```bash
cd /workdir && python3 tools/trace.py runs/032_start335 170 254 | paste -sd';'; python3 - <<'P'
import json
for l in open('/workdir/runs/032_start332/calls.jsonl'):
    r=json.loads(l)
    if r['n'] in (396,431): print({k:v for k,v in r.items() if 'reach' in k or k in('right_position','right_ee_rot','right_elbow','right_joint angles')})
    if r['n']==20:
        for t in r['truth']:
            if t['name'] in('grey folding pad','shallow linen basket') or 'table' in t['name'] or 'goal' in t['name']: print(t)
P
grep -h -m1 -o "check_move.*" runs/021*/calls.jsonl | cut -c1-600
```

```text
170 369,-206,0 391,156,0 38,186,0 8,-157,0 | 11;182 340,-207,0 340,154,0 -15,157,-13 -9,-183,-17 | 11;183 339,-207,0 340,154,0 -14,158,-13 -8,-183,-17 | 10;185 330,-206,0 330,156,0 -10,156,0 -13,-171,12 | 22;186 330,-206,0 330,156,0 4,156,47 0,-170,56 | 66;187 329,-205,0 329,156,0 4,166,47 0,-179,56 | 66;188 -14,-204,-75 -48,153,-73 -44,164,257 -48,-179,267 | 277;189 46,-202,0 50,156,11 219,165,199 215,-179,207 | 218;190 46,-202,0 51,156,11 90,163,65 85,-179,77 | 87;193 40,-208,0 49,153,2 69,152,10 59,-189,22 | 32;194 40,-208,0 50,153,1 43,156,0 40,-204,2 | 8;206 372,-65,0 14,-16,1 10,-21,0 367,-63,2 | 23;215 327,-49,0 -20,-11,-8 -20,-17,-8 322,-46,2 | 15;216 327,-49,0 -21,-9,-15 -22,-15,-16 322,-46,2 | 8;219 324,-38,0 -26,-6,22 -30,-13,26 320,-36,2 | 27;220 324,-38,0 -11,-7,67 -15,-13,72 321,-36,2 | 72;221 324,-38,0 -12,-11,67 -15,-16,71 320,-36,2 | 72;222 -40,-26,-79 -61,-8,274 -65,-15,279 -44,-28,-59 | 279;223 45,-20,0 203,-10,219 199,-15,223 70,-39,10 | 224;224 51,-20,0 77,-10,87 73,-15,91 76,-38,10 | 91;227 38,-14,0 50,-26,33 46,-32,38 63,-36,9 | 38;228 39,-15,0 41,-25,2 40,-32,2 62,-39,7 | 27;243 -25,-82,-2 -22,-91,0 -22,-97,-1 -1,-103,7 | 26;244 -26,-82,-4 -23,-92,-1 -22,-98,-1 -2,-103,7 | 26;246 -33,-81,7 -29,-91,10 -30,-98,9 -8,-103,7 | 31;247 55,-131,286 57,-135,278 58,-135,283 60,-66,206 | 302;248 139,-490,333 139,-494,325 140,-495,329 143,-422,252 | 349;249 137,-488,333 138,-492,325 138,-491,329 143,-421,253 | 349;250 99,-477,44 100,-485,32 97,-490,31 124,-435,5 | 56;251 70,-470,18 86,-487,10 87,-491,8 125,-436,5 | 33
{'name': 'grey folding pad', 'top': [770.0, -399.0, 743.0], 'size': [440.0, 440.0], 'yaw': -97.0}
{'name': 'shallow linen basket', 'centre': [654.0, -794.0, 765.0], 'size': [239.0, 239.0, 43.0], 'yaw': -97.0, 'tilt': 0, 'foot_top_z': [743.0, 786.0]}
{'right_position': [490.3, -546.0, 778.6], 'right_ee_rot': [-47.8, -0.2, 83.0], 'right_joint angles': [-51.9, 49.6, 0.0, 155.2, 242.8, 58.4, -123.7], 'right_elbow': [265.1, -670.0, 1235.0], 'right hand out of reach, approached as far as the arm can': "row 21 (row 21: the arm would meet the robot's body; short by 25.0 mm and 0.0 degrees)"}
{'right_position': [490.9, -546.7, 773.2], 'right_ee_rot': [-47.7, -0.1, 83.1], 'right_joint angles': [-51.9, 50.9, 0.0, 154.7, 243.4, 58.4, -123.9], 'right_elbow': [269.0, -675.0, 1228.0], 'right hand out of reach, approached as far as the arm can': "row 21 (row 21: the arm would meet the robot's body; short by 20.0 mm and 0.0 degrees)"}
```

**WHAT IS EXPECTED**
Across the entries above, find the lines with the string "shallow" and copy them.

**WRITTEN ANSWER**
            if t['name'] in('grey folding pad','shallow linen basket') or 'table' in t['name'] or 'goal' in t['name']: print(t)
{'name': 'shallow linen basket', 'centre': [654.0, -794.0, 765.0], 'size': [239.0, 239.0, 43.0], 'yaw': -97.0, 'tilt': 0, 'foot_top_z': [743.0, 786.0]}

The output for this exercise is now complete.